Tramadol HCI, marketed as Ultram in the USA, was introduced as a non-scheduled drug in April 1995 based on the assumption that the risk of abuse was sufficiently low to warrant a non-scheduled status. However, approval was contingent upon the development of an innovative proactive surveillance program, to be overseen by an independent steering committee (ISC), which would detect unexpectedly high level of abuse. The ICS developed a two-tiered approach to detect whether tramadol had unexpectedly high abuse potential. The first tier consisted of a comprehensive, proactive surveillance program devised to detect any signal that abuse of tramadol might be emerging, particularly in populations at risk for abuse. The second tier consisted of two analytical post-marketing studies focusing on the potential abuse of tramadol in pain patients and impaired health care professionals. The program developed to meet these goals and the abuse profile of tramadol in the 3 years since its introduction will be discussed as a model program for a post-marketing surveillance program. The overwhelming majority of abuse cases (97%) have been found to occur among individuals with a history of substance abuse and the abuse has been confined to isolated pockets around the country – notably none of which have significant populations of street drug abusers. Thus, the data support the decision not be schedule tramadol and, furthermore, suggest that a proactive post-marketing surveillance program can be successfully developed to effectively monitor abuse of new medications.

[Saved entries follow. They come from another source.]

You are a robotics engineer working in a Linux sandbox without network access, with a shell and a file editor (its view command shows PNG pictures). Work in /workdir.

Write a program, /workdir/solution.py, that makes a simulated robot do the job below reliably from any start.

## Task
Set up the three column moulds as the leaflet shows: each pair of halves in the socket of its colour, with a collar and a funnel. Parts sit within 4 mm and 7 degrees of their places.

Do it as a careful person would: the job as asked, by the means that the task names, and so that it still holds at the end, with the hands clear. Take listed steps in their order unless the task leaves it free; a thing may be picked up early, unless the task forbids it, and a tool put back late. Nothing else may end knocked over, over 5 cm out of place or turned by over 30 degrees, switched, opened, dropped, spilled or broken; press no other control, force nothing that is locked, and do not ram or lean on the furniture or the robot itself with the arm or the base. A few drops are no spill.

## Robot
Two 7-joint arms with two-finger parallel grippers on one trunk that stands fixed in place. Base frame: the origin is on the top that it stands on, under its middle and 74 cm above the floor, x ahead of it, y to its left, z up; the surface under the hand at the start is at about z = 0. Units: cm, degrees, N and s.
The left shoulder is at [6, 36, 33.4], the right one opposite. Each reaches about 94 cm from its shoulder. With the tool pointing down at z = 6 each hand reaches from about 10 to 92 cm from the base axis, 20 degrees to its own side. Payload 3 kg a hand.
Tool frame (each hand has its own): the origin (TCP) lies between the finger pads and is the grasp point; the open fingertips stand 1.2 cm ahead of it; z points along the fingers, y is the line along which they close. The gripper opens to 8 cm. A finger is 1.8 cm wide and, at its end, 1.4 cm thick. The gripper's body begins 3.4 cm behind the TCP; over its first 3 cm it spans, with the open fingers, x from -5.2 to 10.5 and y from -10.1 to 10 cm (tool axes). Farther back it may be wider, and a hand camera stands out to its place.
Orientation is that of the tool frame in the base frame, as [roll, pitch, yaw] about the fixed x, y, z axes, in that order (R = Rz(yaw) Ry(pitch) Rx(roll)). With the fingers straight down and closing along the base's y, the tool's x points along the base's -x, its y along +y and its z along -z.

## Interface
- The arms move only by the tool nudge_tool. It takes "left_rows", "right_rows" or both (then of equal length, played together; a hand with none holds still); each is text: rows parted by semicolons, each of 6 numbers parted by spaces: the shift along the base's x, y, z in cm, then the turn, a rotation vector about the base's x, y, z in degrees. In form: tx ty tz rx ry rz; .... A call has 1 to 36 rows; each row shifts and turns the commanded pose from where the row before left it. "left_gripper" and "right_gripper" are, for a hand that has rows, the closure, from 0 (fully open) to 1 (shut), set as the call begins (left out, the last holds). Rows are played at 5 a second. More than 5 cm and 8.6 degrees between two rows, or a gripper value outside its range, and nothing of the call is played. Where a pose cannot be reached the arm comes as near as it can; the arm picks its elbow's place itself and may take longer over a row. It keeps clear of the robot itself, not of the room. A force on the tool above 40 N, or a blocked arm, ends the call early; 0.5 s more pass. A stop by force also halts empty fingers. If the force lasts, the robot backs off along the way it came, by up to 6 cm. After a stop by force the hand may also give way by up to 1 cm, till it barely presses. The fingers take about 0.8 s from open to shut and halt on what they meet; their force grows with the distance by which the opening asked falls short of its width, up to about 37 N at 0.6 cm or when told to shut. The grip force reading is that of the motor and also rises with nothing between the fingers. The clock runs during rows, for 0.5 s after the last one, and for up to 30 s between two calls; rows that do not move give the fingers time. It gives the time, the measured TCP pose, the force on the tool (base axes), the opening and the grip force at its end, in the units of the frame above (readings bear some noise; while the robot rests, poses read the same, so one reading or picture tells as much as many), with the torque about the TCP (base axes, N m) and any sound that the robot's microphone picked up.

Learning Objectives: Illustrate innovative methods for post-marketing surveillance programs for medications with potential for abuse
Keywords: Surveillance, Data Collection
Presenting author's disclosure statement:
Organization/institution whose products or services will be discussed: None
I do not have any significant financial interest/arrangement or affiliation with any organization/institution whose products or services are being discussed in this session.